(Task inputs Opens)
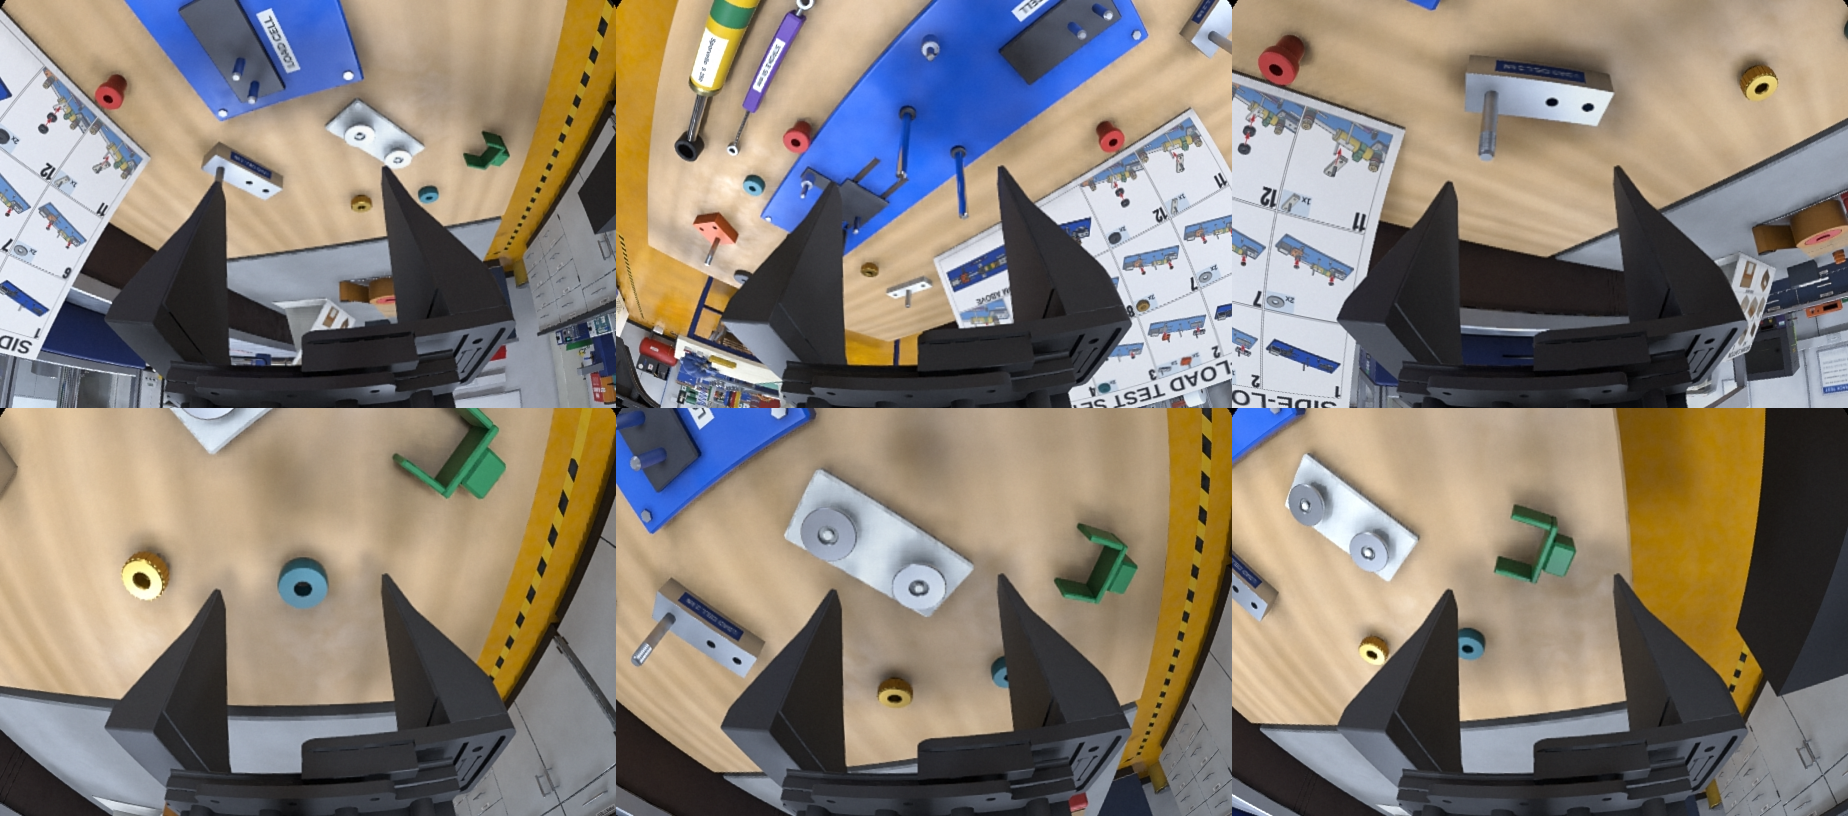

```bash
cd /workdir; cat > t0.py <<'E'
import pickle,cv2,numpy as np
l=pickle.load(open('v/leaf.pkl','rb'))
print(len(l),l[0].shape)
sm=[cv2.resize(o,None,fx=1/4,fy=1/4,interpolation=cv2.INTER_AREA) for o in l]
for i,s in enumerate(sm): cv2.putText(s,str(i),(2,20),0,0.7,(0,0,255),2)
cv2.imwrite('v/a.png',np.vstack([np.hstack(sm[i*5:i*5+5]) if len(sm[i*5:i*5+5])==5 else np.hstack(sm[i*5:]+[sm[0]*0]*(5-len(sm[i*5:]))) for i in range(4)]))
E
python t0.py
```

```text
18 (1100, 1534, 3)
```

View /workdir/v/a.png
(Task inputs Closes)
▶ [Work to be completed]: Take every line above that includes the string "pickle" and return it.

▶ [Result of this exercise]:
import pickle,cv2,numpy as np
l=pickle.load(open('v/leaf.pkl','rb'))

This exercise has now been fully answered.